こんにちは、まっちゃあずきです。
今年は自分の働き方改革をしていて、「休む時は休む」を信条にしています。塾業界はちょっと働きすぎだと思うの。個人で塾をやっていても、年間休日は今まで数えるほどだったし、盆や正月は講座で忙しいし、まとまった休みは取れないし。
でも、スマイルゼミを取り入れてからは、学年ごとの授業にする必要性がなくなって、休日が大幅に増えました。好きな旅や歴史の探求もできるし、現在はかなり自由な時間を満喫しています。
先日の休暇中、高橋克彦氏の「竜の棺」をリピートしていてふと気づいたことがありました。もう何十回も読んでいるのに、毎回毎回ふしぎ発見がある。今回はそれを紹介します。
因幡の白兎の正体は竜?
「古事記」のおよそ3分の1が出雲神話で占められている点から、出雲の重要性はだれでも気づく。
ただ、出雲の建国や国譲りなどが語られているのだけならわかるけれども、どうして因幡の白兎の話を延々とする必要があるんだろうかとは前々から腑に落ちなかった。
思い切りファンタジー。
出雲大社のあちらこちらにかわいらしいうさぎの石像が置かれている。うむ、ファンシーグッズのようだ。

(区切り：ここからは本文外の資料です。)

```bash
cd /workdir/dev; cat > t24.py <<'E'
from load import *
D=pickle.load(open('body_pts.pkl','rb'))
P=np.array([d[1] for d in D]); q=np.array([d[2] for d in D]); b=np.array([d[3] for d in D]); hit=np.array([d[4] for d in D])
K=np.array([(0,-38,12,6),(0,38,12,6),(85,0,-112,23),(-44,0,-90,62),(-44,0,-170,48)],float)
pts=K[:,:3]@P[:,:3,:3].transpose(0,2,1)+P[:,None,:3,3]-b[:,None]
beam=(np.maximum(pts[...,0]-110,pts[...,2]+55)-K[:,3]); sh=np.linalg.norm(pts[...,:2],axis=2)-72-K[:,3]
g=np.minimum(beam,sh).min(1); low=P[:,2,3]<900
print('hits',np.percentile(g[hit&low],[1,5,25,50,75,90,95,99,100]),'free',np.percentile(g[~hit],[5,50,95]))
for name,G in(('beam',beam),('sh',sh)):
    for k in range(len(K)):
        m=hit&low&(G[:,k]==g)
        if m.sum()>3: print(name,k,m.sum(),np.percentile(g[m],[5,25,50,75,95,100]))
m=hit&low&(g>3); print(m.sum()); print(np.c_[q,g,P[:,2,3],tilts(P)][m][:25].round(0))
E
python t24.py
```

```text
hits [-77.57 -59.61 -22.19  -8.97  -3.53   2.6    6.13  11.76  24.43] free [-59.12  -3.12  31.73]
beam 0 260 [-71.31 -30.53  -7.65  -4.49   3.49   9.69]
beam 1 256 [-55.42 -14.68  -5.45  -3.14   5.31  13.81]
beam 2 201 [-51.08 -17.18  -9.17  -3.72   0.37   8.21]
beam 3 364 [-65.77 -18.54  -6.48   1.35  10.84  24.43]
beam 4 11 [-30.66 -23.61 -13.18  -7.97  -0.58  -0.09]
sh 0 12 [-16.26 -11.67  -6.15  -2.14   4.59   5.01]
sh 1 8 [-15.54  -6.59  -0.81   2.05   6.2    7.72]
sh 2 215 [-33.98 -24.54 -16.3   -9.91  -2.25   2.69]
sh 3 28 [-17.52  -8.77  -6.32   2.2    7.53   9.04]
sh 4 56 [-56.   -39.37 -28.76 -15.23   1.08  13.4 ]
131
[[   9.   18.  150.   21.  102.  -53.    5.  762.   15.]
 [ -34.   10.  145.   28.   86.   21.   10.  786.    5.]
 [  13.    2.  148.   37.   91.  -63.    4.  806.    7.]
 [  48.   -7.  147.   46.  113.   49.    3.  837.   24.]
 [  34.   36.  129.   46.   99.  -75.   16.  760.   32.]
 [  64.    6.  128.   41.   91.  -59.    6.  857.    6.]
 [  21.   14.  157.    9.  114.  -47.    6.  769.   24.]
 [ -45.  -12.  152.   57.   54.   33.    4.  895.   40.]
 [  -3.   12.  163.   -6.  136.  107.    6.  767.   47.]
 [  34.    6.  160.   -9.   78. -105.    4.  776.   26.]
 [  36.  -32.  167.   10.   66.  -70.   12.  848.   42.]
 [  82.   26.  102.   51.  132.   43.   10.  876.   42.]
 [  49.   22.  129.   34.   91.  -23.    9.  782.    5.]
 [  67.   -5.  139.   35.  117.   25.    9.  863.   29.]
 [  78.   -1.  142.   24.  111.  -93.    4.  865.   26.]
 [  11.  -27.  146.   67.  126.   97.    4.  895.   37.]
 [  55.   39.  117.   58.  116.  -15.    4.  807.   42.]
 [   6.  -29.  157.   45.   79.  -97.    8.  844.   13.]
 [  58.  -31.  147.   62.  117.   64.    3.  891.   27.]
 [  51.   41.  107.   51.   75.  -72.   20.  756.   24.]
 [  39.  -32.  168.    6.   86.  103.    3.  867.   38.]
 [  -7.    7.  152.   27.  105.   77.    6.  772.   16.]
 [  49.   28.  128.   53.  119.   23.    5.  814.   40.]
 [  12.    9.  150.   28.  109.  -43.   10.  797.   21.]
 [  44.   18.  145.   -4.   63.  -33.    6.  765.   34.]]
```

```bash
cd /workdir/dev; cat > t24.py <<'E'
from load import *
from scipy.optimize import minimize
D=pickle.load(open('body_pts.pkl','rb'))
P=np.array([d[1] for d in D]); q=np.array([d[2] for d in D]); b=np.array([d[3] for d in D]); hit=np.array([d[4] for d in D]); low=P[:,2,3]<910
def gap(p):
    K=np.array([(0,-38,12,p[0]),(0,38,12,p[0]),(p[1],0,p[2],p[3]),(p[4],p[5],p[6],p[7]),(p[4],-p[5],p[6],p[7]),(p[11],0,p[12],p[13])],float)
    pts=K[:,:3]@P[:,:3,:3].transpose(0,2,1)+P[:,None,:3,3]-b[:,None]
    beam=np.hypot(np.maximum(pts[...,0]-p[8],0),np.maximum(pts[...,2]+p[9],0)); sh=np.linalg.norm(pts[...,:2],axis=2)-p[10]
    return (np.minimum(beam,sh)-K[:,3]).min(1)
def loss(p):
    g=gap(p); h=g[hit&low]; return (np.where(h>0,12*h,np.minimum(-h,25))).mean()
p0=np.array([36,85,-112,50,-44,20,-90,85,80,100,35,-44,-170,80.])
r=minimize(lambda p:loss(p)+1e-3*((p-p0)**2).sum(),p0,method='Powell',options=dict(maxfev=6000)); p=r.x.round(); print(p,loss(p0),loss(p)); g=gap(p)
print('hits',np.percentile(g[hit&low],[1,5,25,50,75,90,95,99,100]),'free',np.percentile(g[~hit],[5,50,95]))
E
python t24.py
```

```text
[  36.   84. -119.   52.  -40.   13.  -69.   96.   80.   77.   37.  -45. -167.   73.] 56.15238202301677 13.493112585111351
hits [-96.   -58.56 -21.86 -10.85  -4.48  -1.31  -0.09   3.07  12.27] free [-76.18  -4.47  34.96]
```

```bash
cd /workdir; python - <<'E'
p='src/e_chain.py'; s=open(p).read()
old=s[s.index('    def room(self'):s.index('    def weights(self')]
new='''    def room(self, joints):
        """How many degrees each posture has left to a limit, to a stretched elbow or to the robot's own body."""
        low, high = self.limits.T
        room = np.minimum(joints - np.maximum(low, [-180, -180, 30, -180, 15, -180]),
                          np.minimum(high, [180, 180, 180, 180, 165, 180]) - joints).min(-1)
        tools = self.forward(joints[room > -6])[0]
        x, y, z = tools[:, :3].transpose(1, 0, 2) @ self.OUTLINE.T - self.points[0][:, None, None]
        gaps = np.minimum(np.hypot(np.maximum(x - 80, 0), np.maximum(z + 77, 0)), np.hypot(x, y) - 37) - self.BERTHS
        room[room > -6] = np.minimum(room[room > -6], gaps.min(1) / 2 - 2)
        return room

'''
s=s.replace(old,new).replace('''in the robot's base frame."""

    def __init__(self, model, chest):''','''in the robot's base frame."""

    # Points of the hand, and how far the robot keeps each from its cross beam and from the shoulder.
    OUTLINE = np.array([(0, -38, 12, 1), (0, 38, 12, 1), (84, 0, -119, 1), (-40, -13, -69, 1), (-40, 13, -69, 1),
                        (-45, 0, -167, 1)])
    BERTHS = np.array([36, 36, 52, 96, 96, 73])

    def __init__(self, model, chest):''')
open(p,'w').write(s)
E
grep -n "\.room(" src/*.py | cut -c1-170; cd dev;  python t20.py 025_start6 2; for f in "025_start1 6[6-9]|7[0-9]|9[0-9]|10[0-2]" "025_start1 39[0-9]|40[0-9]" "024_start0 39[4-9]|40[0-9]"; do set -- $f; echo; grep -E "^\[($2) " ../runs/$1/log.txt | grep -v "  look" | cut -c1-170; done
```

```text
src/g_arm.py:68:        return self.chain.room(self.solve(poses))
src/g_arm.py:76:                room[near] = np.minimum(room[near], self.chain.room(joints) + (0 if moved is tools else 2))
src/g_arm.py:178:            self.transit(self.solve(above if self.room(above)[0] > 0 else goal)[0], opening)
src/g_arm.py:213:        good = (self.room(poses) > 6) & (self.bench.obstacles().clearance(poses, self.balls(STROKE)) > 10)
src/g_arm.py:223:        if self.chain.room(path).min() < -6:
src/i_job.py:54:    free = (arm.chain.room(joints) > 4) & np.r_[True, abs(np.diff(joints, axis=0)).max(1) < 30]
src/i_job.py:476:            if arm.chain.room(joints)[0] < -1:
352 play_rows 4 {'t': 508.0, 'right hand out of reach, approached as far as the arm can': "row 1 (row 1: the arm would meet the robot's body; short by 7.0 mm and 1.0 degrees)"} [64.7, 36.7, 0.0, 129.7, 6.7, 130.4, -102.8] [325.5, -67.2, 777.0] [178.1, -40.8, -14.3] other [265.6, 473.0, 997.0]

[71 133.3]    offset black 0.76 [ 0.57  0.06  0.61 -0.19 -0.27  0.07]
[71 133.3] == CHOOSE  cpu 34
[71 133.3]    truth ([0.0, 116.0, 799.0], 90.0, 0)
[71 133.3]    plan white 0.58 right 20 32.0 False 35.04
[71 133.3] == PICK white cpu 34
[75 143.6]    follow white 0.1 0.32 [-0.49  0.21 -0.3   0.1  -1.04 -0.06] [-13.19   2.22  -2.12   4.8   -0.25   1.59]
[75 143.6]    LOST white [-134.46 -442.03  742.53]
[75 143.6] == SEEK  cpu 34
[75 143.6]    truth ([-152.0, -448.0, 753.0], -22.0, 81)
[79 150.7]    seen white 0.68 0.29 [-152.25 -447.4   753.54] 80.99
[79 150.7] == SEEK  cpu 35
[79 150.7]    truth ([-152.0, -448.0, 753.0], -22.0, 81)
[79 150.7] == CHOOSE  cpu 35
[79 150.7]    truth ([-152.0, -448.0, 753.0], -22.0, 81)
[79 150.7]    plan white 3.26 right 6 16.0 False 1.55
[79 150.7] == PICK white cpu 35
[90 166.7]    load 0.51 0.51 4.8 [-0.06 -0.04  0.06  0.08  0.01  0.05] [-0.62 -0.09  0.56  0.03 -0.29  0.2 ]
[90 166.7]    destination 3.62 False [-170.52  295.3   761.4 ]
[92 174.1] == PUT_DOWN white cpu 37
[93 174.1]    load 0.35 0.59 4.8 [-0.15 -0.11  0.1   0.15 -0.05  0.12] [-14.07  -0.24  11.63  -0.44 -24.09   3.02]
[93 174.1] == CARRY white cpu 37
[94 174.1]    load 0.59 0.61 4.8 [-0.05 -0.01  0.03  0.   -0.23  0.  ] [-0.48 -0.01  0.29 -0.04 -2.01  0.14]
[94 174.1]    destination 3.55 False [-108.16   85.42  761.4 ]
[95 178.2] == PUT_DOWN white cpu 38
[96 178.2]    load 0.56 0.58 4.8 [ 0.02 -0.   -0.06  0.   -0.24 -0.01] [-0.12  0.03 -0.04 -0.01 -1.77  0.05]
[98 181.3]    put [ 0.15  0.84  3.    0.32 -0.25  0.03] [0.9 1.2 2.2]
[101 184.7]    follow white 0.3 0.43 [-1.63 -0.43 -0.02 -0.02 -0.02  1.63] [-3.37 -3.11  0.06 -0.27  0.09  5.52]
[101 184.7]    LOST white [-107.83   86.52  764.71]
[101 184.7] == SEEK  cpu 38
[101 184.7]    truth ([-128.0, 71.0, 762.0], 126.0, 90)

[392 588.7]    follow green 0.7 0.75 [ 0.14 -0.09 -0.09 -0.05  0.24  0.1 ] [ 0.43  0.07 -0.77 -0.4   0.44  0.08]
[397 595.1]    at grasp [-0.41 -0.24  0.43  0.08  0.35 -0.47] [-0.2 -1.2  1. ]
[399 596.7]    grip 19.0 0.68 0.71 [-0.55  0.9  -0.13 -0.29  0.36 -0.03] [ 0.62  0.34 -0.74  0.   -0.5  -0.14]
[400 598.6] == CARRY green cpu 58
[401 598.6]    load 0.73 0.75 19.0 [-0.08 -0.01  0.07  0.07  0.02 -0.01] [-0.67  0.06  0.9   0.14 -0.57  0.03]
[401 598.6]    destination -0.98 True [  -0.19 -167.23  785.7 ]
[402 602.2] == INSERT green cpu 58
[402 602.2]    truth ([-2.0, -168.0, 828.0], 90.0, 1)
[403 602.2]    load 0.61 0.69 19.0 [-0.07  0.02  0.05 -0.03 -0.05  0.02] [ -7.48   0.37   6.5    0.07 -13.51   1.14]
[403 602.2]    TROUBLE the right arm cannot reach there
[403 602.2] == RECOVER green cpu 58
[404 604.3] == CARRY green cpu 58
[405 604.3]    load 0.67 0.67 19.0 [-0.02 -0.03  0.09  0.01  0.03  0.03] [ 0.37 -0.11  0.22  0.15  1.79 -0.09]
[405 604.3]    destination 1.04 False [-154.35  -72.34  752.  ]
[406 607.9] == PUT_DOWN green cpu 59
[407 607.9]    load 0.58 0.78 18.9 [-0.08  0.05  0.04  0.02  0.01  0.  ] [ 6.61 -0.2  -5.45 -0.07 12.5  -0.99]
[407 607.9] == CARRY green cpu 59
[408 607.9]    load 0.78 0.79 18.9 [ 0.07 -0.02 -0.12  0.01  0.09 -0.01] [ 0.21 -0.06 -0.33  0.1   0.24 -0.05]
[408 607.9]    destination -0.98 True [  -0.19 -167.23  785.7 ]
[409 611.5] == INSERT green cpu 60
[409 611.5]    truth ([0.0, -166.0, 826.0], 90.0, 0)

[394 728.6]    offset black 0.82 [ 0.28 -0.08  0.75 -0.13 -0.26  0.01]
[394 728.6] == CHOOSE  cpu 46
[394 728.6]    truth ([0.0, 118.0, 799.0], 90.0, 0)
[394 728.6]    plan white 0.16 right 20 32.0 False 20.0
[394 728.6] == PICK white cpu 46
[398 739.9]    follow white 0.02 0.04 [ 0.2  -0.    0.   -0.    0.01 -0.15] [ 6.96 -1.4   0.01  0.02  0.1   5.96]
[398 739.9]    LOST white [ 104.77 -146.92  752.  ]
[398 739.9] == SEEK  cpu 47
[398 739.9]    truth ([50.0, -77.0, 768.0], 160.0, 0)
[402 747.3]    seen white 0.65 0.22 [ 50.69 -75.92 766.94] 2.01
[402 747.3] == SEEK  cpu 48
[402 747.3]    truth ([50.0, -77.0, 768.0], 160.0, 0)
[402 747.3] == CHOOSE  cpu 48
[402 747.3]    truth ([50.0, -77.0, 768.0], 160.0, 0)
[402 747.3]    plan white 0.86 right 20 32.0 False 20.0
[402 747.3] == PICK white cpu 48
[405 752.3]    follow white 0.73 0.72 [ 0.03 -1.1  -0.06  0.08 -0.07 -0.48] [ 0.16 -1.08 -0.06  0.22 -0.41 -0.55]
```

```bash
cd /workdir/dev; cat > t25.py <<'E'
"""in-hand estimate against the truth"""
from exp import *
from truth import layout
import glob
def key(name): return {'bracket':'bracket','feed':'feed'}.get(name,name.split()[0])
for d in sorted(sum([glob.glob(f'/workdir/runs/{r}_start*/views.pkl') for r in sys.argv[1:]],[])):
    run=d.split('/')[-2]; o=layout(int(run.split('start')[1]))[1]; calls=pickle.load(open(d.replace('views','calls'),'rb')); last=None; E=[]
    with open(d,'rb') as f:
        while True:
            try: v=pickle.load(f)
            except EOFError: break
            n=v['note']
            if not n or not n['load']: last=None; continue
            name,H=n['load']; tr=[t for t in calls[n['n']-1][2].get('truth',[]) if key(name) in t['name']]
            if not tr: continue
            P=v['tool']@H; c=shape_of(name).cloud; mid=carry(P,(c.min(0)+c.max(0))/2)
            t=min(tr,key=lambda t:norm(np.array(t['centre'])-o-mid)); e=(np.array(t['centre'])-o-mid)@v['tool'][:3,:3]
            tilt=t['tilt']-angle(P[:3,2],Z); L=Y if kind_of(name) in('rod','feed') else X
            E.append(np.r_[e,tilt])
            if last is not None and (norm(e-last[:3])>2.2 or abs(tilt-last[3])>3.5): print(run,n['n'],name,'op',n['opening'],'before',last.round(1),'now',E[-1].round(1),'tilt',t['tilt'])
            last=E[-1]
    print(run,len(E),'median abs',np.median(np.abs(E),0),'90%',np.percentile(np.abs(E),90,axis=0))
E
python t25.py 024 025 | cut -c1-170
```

そしてこのファンシーさが因幡の白兎伝説を不鮮明にさせているんだろうと思う。
しかし、古事記には因幡の白兎の記述に白いうさぎとは書かれていないことをご存じだろうか。
「竜の棺」では、兎が着物をはがされて砂浜に倒れている。というところから、主人公が兎の皮がはがされたんじゃない。着物だっていうんだよね。
兎はウサギのようなもの。すなわち小人タイプのエイリアンだろうって。そして、それは同時にスクナビコノ命であると。
で、出雲大社で証拠を探すわけだけども。あれ?逆だったかな?
では古事記原文に当ってみよう
青空文庫から早速ダウンロードしましょう。もちろん原文はすべて漢文なので限りなく忠実に訳したものですが。(太字や下線はまっちゃあずきによる)
“この大國主の命の兄弟は、澤山おいでになりました。
しかし國は皆大國主の命にお讓り申しました。
お讓り申し上げたわけは、その大勢の神が皆因幡《いなば》のヤガミ姫と結婚しようという心があつて、一緒に因幡に行きました。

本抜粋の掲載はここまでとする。